The main differences are:

  1. Dave basically proposes doing away with the notion of a logging API in favor of fmt.Printf(). I disagree, especially when you consider things like output locations, timestamps, file and line decorations, and structured logging. I restrict the API to just 2 types of logs: info and error.

Info logs are things you want to tell the user which are not errors. Error logs are, well, errors. If your code receives an error from a subordinate function call and is logging that error and not returning it, use error logs.
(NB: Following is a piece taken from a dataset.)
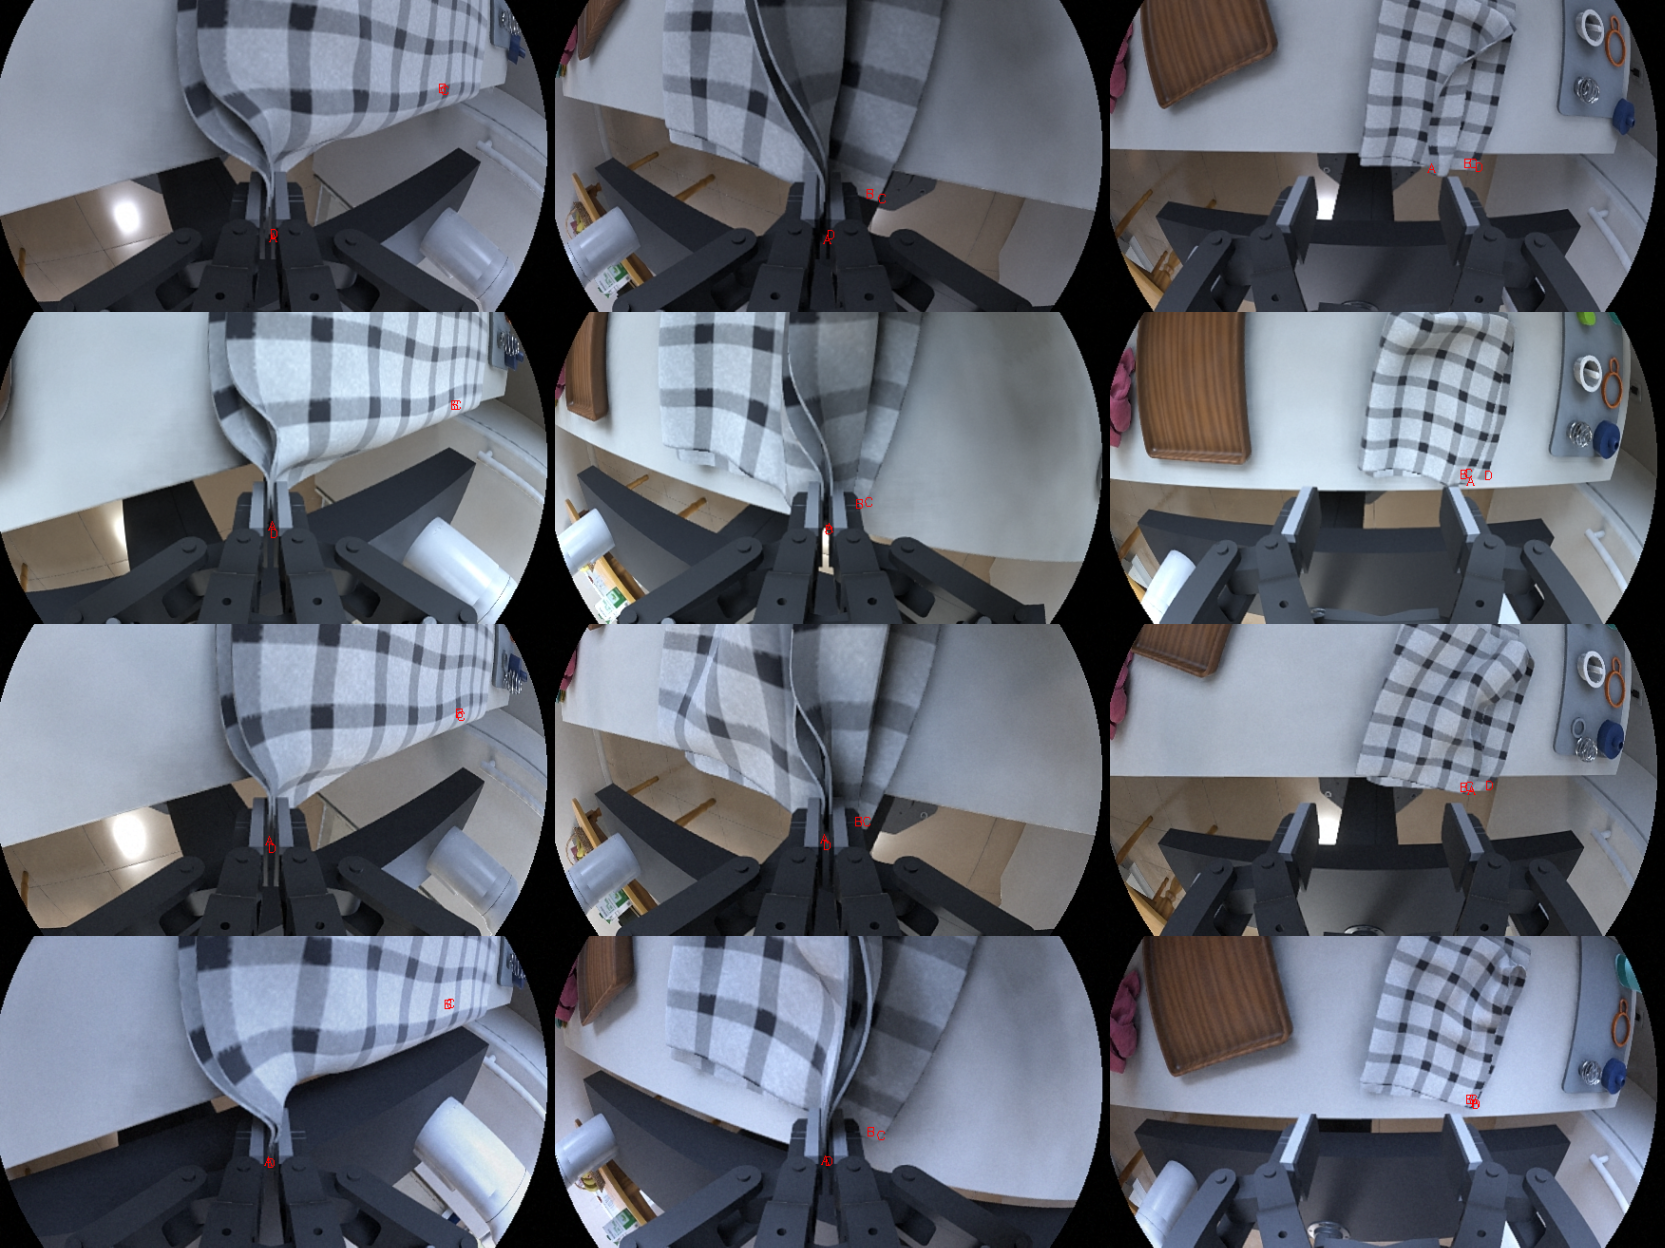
  1. Verbosity-levels on info logs. This gives developers a chance to indicate arbitrary grades of importance for info logs, without assigning names with semantic meaning such as "warning", "trace", and "debug". Superficially this may feel very similar, but the primary difference is the lack of semantics. Because verbosity is a numerical value, it's safe to assume that an app running with higher verbosity means more (and less important) logs will be generated.

This is a BETA grade API.

There are implementations for the following logging libraries:

  • github.com/google/glog: glogr
  • k8s.io/klog: klogr
  • go.uber.org/zap: zapr
  • log (the Go standard library logger): stdr
  • github.com/sirupsen/logrus: logrusr
  • github.com/wojas/genericr: genericr (makes it easy to implement your own backend)
  • logfmt (Heroku style logging): logfmtr

FAQ

Conceptual

Why structured logging?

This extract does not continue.